Posts from — July 2008
Control Is an Illusion Anyway
Let’s see how life has been at the Bahm Shelter lately:
My OB/GYN confirmed with a blood test that I’m smack dab in the middle of menopause. Now I didn’t particularly want to have any more children, and I don’t particularly want to be 20 again (even though babies smell delicious and I miss my abs), but this was not welcome confirmation. I am losing possibilities.
For the next year or two while a new building is going up, my work group moved to a new location in a … what would you call it tactfully? … low-income urban area with an intimate familiarity with sirens and blue lights. I’m leaving my nice jewelry at home these days because I don’t want to be mugged in the parking lot.
I blew three days on my diet, starting with not reading the menu carefully at a friend’s birthday celebration and eating the food anyway (oh GOD the Fuji rolls were good at the sushi house — best damned fried tidbits stuffed with cream cheese I’ve ever eaten). In the only good news of the day, I still managed to lose 4.8 pounds this week somehow. Guess all the guilt I suffered the rest of the week made up for a few excesses.
And the worst of all, I really can’t talk about in detail yet because I have an icepick in my heart and a 1,000-pound weight on my chest. My 18-year-old moved out to live with her 21-year-old lover and (I hope) attend college over there in another state. She called as she was leaving, while I was at work today. She is tired of being treated like a child and wants to pursue her dreams. I was flabbergasted, but I managed to tell her I was terribly sad she didn’t think she could talk to me openly, and I told her I loved her and hope she stays safe and happy. I said I believe she’s making a mistake by walking away from $35,000 in college scholarships (one was recently increased). But I also said it was her mistake to make.

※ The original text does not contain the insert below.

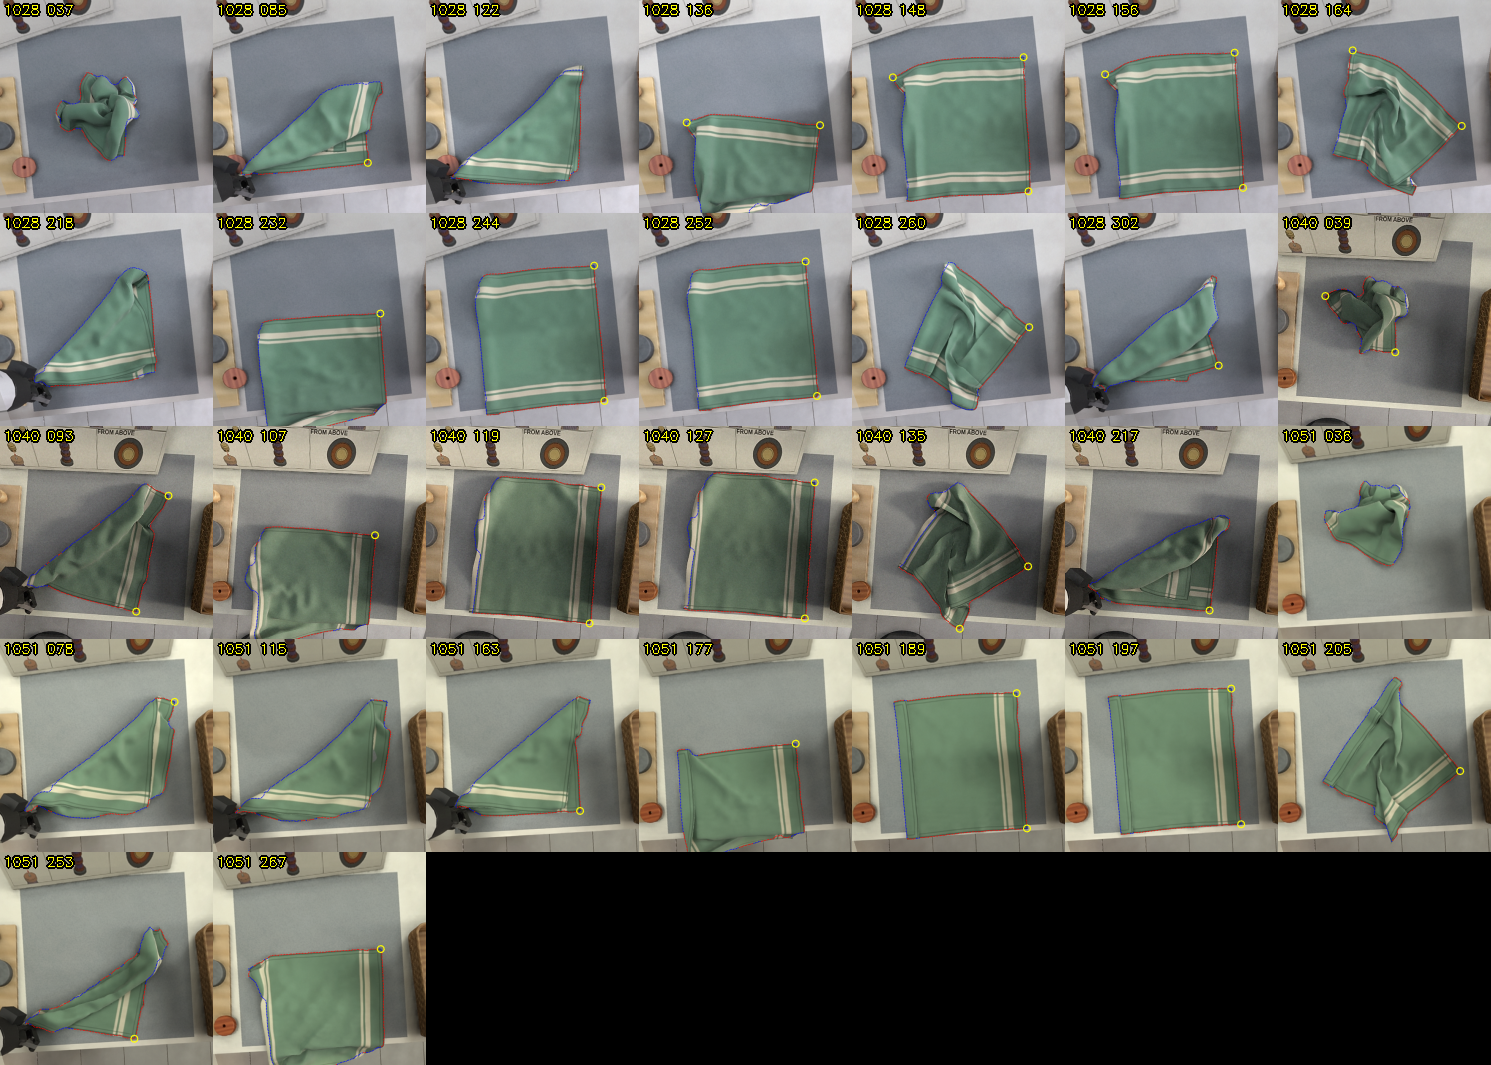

I really don’t know what to do with the rest of the night, to be honest. Or this week. Or this year.
July 28, 2008 2 Comments
47×365, No. 87 - Grommet Boy
Body-modding is a real style, but those giant earlobe holes make me queasy. I look you in the eyes and say thanks at the checkout register, even though I want to poke my pinky through one grommet (I don’t know why — to gross you out too?).
July 28, 2008 5 Comments
47×365, No. 86 - His Brother Swears It’s True
Beer made “livestock love” sound like a good idea. You were in the barn, jeans around your ankles, standing on the hay behind a disinterested cow. She unloaded enough crap to spray your legs and fill your pants. Your brother caught you sneaking home in your undies.